O Brasil, que teve aqui os franceses e holandeses, depois os fluxos migratórios de italianos, alemães, e japoneses, e a importante contribuição de indígenas e negros, beneficiou-se de um sincretismo cultural amplo, principalmente em religião, língua, culinária, festas e folguedos. Esta é a parte boa da herança colonial e pós-colonial. 

No mais, principalmente depois da nova onda de globalização iniciada os anos 1980-1990, caímos em submissa macaqueação da língua inglesa, ofuscando o natural processo de ‘nacionalização’ de vocábulos. Ou a natural absorção de vocábulos estrangeiros (latim, inglês, alemão, francês, italiano) grafados em itálico na rigorosa escrita acadêmica (e não na jornalística), indicando a natureza de “estrangeiro”. Nossa saga, nesse mister, pode ser ilustrada a partir de alguns fatos pitorescos. 

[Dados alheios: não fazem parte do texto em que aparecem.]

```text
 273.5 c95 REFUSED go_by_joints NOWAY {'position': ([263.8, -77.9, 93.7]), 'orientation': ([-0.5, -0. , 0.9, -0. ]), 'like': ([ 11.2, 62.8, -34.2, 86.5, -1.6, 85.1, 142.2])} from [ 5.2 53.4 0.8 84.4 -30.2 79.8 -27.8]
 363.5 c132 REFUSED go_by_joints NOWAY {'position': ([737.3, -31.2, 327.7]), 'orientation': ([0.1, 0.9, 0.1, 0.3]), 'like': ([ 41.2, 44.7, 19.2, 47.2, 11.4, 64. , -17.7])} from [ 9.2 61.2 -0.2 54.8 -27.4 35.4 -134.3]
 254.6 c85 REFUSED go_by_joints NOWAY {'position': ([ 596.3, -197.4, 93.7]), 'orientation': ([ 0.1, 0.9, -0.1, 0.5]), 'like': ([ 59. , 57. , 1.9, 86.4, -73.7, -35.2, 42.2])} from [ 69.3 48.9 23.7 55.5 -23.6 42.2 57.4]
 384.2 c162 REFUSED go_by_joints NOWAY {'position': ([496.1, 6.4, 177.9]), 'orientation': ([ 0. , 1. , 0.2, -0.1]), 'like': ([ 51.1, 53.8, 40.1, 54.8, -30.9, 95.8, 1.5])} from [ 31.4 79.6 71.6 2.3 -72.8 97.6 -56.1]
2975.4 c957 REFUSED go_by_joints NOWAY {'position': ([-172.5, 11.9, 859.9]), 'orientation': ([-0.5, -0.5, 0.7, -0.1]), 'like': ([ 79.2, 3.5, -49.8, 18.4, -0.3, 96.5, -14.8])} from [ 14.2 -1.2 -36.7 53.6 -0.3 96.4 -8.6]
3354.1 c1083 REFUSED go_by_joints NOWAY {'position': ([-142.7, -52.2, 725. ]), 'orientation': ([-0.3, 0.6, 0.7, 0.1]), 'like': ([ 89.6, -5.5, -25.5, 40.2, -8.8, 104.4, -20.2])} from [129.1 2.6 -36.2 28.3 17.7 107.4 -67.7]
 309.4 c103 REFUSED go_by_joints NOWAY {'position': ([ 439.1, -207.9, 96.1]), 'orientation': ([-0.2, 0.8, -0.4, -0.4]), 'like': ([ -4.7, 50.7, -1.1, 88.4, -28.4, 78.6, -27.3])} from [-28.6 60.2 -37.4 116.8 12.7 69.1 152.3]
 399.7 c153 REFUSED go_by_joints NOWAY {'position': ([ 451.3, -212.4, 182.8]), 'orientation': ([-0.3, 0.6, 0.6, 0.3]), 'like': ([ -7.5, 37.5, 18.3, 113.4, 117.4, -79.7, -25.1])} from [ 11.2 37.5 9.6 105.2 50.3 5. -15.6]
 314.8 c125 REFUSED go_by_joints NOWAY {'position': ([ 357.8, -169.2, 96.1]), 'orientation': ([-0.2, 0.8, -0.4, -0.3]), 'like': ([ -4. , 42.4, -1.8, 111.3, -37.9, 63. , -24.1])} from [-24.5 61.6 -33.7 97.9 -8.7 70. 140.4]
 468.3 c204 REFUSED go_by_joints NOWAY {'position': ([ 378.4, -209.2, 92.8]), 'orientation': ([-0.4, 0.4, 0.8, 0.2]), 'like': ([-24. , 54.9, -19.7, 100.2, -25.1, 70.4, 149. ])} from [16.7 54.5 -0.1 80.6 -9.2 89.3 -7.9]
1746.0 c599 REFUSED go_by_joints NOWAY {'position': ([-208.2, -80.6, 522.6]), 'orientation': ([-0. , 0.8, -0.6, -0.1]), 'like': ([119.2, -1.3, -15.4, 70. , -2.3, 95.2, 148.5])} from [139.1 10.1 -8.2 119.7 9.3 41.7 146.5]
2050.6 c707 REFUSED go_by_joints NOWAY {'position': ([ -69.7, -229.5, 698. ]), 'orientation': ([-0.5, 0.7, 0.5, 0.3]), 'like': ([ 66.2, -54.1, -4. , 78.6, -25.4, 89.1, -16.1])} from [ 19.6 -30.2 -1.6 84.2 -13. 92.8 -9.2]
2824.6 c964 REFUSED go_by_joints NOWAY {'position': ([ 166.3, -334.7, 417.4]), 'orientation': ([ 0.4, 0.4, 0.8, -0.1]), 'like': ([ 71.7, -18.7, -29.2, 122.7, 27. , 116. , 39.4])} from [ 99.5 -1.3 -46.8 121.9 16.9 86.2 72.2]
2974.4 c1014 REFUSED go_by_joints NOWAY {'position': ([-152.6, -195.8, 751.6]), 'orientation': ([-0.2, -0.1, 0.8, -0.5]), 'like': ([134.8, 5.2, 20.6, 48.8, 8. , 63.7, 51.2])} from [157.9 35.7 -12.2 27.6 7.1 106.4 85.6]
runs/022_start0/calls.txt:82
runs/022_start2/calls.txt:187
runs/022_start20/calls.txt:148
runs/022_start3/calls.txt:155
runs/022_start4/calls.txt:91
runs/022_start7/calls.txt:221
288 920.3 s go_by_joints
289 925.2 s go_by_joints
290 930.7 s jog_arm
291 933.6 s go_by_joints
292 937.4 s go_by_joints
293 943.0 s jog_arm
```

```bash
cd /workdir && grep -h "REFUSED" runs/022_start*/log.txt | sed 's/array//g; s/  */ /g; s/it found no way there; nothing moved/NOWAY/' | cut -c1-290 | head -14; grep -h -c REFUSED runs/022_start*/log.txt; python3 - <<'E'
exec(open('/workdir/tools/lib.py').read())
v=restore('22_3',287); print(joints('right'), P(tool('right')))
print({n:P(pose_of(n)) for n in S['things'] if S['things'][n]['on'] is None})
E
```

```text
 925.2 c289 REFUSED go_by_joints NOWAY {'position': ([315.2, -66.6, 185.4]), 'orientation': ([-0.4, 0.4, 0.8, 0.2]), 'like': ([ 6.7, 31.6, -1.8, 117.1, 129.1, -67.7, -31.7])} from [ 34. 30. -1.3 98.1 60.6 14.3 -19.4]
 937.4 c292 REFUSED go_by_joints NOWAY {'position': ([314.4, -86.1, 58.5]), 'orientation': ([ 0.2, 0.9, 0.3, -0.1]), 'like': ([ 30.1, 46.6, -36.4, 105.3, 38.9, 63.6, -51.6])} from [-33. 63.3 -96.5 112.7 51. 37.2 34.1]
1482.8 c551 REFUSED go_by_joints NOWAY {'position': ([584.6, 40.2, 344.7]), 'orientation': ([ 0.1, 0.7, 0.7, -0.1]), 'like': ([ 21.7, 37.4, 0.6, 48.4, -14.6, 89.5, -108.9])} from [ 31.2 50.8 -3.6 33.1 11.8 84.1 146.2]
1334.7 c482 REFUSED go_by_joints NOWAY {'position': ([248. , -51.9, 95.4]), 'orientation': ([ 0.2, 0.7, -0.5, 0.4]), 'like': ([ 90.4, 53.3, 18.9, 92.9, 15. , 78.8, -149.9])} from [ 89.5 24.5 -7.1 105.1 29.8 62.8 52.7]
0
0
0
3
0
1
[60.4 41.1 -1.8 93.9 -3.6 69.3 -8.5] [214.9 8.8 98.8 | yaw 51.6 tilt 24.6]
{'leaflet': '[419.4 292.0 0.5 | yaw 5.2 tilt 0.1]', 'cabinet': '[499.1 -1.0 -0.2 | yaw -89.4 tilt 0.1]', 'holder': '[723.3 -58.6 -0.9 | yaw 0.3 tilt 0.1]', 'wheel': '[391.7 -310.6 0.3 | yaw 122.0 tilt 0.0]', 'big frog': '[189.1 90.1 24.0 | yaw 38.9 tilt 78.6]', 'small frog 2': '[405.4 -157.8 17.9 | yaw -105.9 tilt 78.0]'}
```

Nos anos 1960, livros técnicos mais lidos eram usualmente traduzidos do Inglês para o Português. Outros, de menor preferência, ganhavam tradução para o Espanhol. Caso um livro técnico não merecesse, em termos comerciais, tradução e impressão em Espanhol, era comercializado mantendo-se o original inglês. Novidades técnicas, quanto se tratava de termos em Inglês, sem correspondente em Português, eram também mantidos na língua original. Em projetos de plantas industriais, por exemplo, o termo layout era recorrentemente utilizado, sem dificuldade de compreensão pelos usuários. Tradução para o Português foi algo ocasionalmente tentado, usando-se várias palavras, frequentemente acompanhadas do termo técnico original grafado entre parênteses. Esforço fútil. Nos anos sessenta do século passado, o termo layout não mais merecia itálico, estava plenamente incorporado a nossa língua, falada e escrita. 

O avanço da tecnologia veio a permitir, já nos anos 1970, a inovação de um cantor ter sua voz inserida numa melodia previamente gravada. Um cantor japonês viu nesta possibilidade a oportunidade de criação de uma atividade que poderia satisfazer o anseio de cantar nutrido por humanos. Inventou e desenvolveu o karaokê, sem preocupações com registro de patente. Lançado no Japão em 1971, o karaokê rapidamente ganhou o mundo. Logo, entrou no Brasil, no bairro japonês de São Paulo. Espalhou-se pelo resto do país. Veio junto com a designação “karaokê” e assim ficou firmada em português brasileiro, restaurando a dignidade da letra “k”, antes deixado a uso limitado de expressar unidades de medida. Tal rápida absorção representa a capacidade brasileira de incorporar, com rapidez, vocábulos e expressões de outras línguas.  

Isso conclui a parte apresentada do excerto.